The Munch Museum in Oslo
has published more than 7,600 of the artist’s drawings online, making
them free to access for any purpose—even merchandising. The three-year
project to digitise the works, billed as a digital catalogue raisonné,
responds to a wider call for museums to waive image fees for works in
their collections that are out of copyright.
The
drawings date from 1873, when Edvard Munch was a boy of ten, to 1943,
the year before his death. “He drew incessantly and almost anywhere,”
says Stein Olav Henrichsen, the Munch Museum’s director.

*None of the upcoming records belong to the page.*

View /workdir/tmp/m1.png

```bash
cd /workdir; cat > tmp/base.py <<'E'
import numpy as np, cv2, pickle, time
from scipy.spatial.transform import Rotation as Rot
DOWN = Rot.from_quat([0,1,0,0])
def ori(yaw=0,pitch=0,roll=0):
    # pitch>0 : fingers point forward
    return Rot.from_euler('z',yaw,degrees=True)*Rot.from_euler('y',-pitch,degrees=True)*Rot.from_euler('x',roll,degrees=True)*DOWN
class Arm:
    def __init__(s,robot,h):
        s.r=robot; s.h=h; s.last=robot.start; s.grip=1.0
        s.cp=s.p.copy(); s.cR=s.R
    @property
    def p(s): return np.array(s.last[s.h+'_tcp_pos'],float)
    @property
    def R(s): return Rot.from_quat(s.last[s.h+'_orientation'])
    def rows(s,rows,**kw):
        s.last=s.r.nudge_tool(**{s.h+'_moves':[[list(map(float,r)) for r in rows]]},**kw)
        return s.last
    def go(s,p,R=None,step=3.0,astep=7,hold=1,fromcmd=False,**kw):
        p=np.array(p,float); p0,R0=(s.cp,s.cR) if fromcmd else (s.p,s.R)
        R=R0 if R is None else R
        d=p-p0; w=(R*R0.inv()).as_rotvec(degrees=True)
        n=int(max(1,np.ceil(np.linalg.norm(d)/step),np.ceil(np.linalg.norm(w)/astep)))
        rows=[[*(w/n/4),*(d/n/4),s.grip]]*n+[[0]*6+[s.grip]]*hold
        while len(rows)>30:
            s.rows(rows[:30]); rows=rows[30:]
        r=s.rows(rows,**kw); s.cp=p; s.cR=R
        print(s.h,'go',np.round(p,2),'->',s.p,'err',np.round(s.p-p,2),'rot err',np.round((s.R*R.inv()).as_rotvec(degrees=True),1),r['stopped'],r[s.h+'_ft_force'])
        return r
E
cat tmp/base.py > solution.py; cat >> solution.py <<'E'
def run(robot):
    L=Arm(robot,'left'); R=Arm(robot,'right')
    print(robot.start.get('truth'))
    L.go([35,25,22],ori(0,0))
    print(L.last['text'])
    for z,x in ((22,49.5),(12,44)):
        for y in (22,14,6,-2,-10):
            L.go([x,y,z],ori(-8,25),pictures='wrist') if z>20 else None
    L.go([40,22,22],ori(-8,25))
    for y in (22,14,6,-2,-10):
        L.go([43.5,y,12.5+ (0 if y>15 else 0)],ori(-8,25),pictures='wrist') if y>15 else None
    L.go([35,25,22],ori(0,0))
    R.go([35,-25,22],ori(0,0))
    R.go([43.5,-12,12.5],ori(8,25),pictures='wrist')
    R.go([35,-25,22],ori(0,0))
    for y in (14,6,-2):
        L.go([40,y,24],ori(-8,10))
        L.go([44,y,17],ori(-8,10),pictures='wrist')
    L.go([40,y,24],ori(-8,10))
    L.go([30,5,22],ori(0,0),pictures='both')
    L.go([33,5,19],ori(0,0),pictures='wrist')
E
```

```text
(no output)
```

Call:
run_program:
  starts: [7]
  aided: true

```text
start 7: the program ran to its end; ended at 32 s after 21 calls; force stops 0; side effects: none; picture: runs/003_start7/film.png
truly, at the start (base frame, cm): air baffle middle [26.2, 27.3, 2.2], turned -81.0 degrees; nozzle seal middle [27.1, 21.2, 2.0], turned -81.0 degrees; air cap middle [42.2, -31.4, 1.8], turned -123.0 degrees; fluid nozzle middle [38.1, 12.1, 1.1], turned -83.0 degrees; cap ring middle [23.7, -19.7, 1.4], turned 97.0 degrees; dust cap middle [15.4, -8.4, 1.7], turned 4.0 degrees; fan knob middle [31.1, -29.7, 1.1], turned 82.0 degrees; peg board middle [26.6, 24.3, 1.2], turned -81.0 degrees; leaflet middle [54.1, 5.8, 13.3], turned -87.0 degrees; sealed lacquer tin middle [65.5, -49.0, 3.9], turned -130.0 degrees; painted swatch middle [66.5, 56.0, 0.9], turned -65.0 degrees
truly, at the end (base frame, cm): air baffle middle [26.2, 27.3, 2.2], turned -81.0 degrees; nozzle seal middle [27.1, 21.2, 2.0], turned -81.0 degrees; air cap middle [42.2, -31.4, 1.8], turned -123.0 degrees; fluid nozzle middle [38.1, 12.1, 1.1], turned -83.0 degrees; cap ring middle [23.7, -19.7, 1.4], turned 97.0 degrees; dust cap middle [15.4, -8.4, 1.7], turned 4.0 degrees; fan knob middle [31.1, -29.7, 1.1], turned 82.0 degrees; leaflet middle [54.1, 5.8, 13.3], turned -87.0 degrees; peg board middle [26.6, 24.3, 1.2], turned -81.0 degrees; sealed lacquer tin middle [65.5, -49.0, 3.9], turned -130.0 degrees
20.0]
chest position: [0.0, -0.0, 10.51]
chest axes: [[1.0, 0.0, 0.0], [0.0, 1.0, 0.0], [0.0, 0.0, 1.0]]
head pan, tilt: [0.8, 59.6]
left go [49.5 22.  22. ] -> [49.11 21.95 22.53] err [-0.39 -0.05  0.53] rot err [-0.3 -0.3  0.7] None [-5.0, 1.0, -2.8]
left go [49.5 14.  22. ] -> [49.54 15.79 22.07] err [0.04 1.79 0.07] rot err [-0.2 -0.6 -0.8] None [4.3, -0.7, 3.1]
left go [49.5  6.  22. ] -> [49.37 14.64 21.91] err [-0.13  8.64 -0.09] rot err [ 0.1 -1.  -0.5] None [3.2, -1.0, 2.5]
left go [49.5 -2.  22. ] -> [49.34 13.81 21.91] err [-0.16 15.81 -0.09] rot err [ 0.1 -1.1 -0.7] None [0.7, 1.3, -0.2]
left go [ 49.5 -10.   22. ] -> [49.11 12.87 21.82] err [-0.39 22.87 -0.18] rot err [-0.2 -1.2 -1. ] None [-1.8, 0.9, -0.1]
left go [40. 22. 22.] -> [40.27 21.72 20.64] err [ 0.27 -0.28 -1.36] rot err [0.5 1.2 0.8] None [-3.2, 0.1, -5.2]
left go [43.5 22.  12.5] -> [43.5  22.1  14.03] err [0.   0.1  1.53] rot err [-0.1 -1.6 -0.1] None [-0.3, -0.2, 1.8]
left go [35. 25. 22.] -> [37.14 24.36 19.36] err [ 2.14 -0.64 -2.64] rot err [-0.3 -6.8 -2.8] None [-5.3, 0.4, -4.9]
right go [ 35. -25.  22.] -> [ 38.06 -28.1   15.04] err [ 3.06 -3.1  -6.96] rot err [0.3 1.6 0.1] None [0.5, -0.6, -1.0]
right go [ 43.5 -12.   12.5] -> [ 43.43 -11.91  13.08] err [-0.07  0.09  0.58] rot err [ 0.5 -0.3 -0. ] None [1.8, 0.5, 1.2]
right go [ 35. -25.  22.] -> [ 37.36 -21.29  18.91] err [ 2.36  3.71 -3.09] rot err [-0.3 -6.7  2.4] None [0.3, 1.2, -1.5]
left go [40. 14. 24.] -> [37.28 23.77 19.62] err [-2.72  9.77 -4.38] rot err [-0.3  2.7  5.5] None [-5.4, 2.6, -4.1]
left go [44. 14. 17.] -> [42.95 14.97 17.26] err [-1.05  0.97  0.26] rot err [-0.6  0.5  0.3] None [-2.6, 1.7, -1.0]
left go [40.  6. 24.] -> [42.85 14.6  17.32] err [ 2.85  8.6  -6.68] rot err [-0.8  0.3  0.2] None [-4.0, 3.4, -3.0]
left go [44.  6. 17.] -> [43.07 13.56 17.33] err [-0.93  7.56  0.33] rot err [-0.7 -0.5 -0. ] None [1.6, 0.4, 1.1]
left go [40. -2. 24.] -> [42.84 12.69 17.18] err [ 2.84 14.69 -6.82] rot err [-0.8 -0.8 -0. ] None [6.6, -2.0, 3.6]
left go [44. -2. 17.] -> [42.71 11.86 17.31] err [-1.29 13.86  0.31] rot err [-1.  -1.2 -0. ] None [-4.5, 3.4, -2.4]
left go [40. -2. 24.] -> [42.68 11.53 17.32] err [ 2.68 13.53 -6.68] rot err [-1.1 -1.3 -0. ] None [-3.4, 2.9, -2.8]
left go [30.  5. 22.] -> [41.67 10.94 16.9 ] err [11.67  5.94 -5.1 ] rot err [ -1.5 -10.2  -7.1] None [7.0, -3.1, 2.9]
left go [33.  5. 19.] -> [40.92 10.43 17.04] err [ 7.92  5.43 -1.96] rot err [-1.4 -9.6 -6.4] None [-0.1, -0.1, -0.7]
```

More than 90%
of the digitised works belong to the museum, but the online database also includes items from other public and private collections.
Web
users can now browse studies for some of the artist’s most celebrated
paintings, including The Scream. Other compositions reveal a lighter
side: a boy skiing and girls watering flowers, portraits of shaggy dogs
and still-lifes of an orange segment and a toothbrush. Oslo landmarks
such as Old Aker Church and the Grand Café are also captured.
“It’s
very important to make these 100% public,” Henrichsen says, as they
offer a “deep dive into the creative processes of the artist”. The
Bergesen Foundation, one of Norway’s largest philanthropic
organisations, gave NKr 22m ($2.8m) towards the project, initially to
digitise the drawings but with further works expected to follow. The
grant has been “crucial”, Henrichsen says, and will also help fund a new
biography of Munch.
A
selection of the drawings will be displayed at the museum’s new venue
which, Henrichsen says, is on track to open next to the Oslo Fjord in
June 2020. There are also plans for a travelling exhibition of
highlights from the collection.
Meanwhile,
the digital catalogue raisonné could also boost the commercial market
for the artist’s work. “Munch’s fame rests disproportionately on the
global familiarity of a single image,” says Philip Hook, the senior
Impressionist and Modern art specialist at Sotheby’s, which sold the
1895 pastel version of The Scream for almost $120m in 2012. “Opening up
access to the less well-known parts of his oeuvre is important for a
fuller understanding of this remarkable artist.”